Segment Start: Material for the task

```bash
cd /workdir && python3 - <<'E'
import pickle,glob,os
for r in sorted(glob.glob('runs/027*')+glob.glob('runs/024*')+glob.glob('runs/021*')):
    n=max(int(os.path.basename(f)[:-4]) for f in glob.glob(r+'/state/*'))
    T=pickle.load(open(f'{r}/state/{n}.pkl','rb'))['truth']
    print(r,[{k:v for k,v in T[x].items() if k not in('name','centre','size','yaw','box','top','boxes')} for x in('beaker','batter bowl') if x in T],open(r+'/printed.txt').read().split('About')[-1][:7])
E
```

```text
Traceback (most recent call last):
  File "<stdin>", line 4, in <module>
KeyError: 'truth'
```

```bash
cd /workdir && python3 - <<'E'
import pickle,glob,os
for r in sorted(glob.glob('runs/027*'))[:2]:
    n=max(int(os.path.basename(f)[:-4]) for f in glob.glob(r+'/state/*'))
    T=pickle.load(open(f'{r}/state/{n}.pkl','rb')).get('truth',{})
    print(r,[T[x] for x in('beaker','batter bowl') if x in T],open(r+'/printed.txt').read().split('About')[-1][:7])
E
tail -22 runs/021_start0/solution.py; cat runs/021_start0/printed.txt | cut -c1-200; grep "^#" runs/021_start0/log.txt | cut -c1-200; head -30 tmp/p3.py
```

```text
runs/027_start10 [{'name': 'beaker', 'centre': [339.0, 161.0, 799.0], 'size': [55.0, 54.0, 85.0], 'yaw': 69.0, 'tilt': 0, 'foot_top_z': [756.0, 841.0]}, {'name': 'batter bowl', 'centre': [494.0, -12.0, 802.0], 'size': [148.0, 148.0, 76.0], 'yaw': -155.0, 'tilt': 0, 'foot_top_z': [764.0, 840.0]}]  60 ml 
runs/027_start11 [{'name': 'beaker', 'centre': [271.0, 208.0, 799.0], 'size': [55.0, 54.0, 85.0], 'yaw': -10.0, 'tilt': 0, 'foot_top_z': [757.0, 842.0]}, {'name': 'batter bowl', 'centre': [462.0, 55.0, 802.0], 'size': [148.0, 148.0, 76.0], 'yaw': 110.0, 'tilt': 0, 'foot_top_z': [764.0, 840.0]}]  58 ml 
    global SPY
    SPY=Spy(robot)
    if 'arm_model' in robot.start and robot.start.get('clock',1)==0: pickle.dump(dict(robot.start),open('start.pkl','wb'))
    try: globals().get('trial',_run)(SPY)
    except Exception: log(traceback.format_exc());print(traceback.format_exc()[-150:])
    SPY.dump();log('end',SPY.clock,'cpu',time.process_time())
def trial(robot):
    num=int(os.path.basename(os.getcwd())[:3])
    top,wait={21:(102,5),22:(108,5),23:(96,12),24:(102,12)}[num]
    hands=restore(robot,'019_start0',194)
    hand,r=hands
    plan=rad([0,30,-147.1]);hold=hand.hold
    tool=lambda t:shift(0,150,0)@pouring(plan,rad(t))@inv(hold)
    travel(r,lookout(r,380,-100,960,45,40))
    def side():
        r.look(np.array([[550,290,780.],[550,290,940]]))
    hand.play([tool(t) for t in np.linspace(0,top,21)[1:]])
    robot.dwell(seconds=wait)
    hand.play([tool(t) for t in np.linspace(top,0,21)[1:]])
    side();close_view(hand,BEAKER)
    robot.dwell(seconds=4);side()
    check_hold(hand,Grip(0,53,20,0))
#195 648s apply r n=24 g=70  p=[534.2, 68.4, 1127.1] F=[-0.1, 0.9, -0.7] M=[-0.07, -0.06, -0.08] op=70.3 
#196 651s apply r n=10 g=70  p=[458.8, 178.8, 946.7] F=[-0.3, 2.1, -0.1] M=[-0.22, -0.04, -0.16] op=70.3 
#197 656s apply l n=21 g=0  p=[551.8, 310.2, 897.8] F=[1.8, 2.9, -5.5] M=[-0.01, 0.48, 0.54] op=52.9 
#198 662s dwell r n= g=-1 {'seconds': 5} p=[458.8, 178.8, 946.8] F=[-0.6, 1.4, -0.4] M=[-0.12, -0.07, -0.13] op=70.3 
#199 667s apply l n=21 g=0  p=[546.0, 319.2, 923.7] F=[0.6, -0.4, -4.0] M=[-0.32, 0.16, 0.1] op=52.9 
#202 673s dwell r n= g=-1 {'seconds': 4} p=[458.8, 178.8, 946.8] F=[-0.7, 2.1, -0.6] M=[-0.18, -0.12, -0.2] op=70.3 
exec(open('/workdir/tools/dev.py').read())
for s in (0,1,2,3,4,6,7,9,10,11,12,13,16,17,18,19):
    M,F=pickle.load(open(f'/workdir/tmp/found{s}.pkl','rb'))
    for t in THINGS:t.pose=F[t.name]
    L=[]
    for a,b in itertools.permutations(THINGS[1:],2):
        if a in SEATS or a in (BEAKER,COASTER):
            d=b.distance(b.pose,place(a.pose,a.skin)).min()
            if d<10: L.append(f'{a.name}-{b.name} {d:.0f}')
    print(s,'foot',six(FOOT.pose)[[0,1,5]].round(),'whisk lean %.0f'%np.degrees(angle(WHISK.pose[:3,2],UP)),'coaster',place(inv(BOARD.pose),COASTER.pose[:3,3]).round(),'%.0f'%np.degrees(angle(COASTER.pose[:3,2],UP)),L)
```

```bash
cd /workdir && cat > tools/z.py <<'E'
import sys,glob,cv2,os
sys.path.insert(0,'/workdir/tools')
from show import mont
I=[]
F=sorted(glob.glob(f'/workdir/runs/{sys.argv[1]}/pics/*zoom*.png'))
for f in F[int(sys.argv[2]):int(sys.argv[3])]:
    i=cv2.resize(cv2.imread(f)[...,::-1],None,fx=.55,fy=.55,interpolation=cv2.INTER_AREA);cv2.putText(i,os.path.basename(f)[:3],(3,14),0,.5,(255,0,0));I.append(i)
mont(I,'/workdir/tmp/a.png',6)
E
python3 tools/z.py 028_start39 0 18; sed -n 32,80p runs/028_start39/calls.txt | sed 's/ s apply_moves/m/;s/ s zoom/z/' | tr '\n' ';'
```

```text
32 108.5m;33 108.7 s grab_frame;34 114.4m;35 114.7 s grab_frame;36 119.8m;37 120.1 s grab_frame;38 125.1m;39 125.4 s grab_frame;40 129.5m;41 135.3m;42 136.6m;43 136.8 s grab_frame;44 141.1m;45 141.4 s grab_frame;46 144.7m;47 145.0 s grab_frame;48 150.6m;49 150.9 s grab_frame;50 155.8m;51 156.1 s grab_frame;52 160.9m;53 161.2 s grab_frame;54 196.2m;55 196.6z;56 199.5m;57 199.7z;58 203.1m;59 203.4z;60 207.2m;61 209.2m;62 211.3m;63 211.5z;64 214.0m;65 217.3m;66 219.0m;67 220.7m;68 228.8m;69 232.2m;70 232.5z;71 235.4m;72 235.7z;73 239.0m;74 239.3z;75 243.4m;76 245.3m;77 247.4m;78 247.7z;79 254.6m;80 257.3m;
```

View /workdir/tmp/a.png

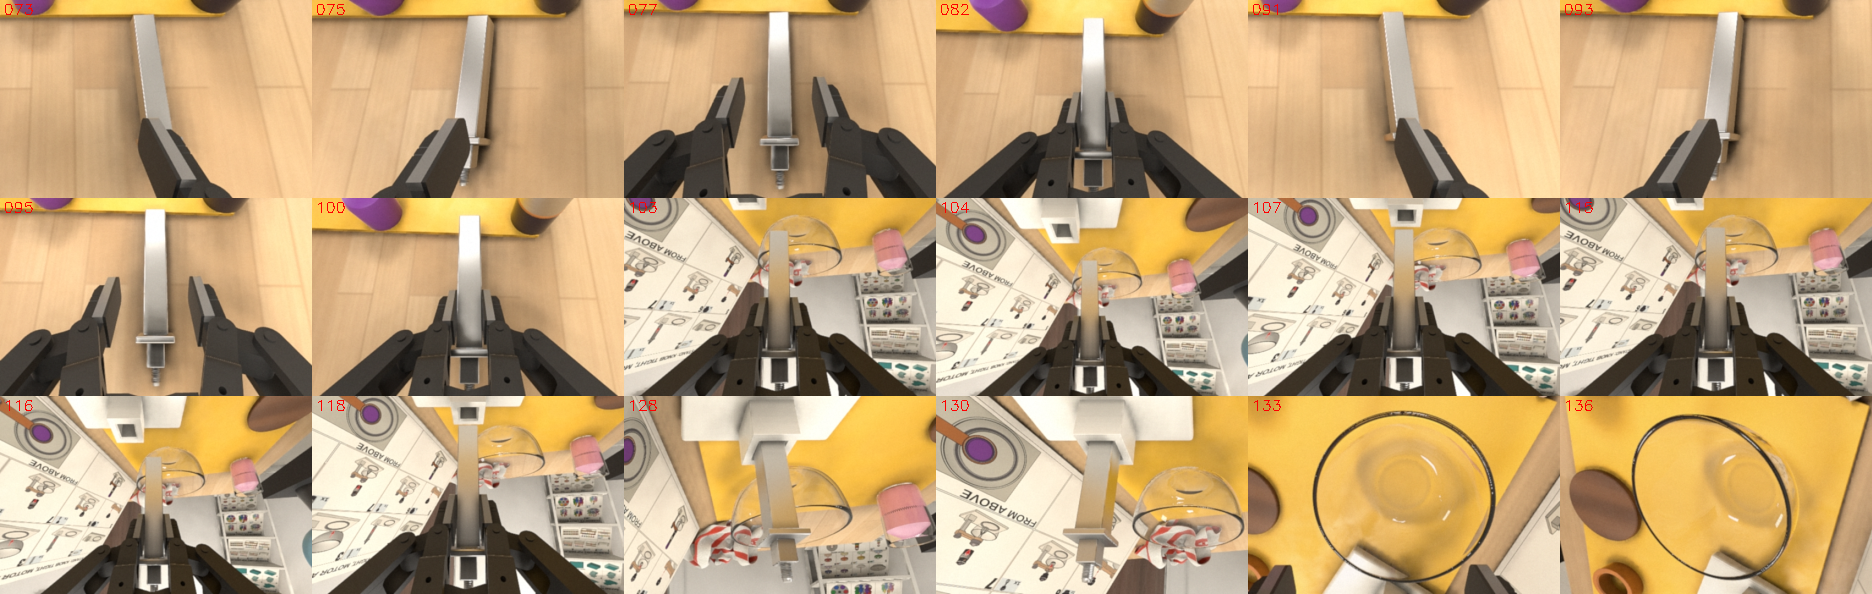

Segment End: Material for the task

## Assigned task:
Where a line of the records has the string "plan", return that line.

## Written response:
    plan=rad([0,30,-147.1]);hold=hand.hold
    tool=lambda t:shift(0,150,0)@pouring(plan,rad(t))@inv(hold)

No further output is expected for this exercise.